Бабуля обратилась к Питеру за подтверждением:
– Правильно?
– Правильно. Ты имеешь в виду Карла.
– Он самый. Карл. Дедушка Джеффри.
– И он был из Лейпцига? – уточнила Лорна.
– Ой, этого я не помню. У него был немецкий акцент. Я едва могла понять, что он говорит.
– Да, он был из Лейпцига, – рьяно подтвердил Питер. – Я составлял семейное древо.
– Как его звали? – спросила Лорна, внезапно воодушевившись затеей прогулки по старым кладбищам и посещения могил забытых предков.
– Шмидт, – сказал Питер. – Карл Шмидт.
– Ох, – сказала Лорна. – Не очень-то оно сужает поиск.
– Не особо. Иголка в стоге сена, в общем.
– Думаю, просто схожу в музей или куда-нибудь еще.
– Хорошая мысль.
– Ну, будь осторожна, – сказала бабуля. – И руки все время мой, ради всего святого.
Они попрощались, и бабуля отправилась на кухню готовить чай – третий чайник с тех пор, как приехал Питер. Сын двинулся за ней и встал у кухонного окна, пока мама возилась с кружками и чайными пакетиками.
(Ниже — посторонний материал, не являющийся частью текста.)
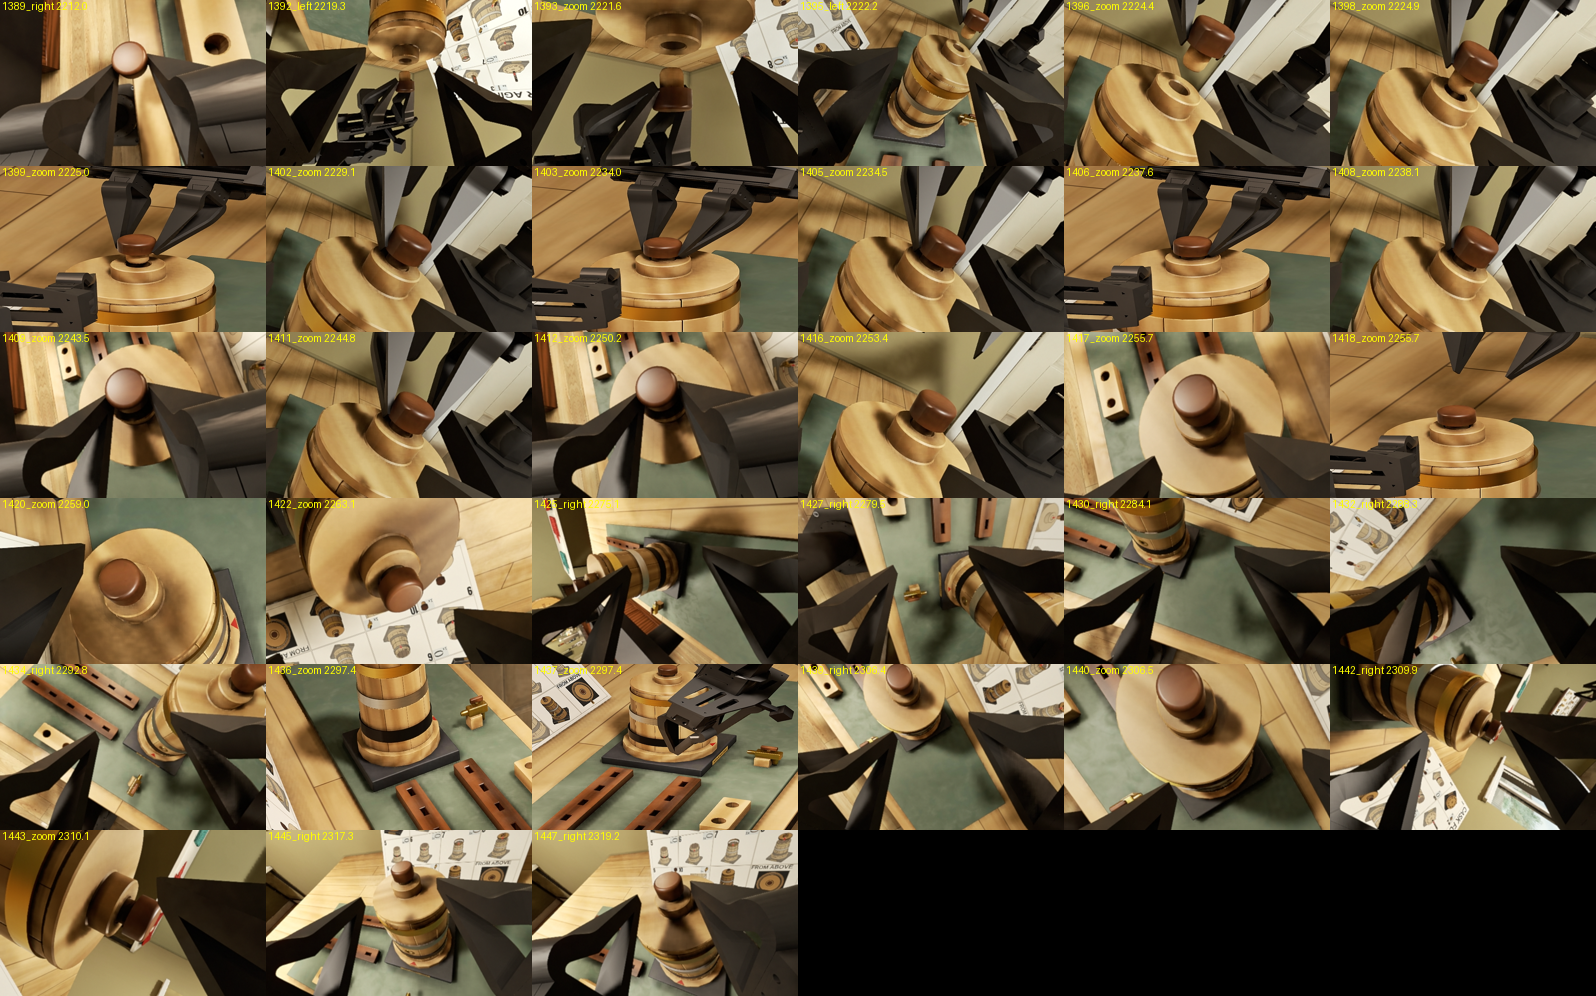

Оглядел сад – цветочные клумбы, за беготню по которым в детстве ему влетало; наклонный прямоугольник газона, с которого Питер катался на санках, когда б ни соизволял выпасть снежок; раскидистый сумах, чьи скелетоподобные ветви и лаймово-зеленые листья он так пристально изучил за долгие послеполуденные часы чтения и грез, – весь этот миниатюрный пейзаж, знакомый во всех подробностях с тех пор, как Питеру исполнилось десять лет, и почти не менявшийся за все последующие сорок девять. Семья переехала сюда в 1971-м. До этого они жили в нескольких милях отсюда – в Борнвилле, где мать родилась и провела свое детство. Этот дом она теперь никогда не оставит, Питер не сомневался, пусть он для нее и чрезмерно огромен. “Тут я и помру”, – уже начинала поговаривать она, очевидно полагая, что это событие все ближе и ближе. Рядом с ее сердцем набухала аневризма аорты. Мало-помалу, миллиметр за миллиметром, год от года. Неоперабельная, как сообщил бабуле врач.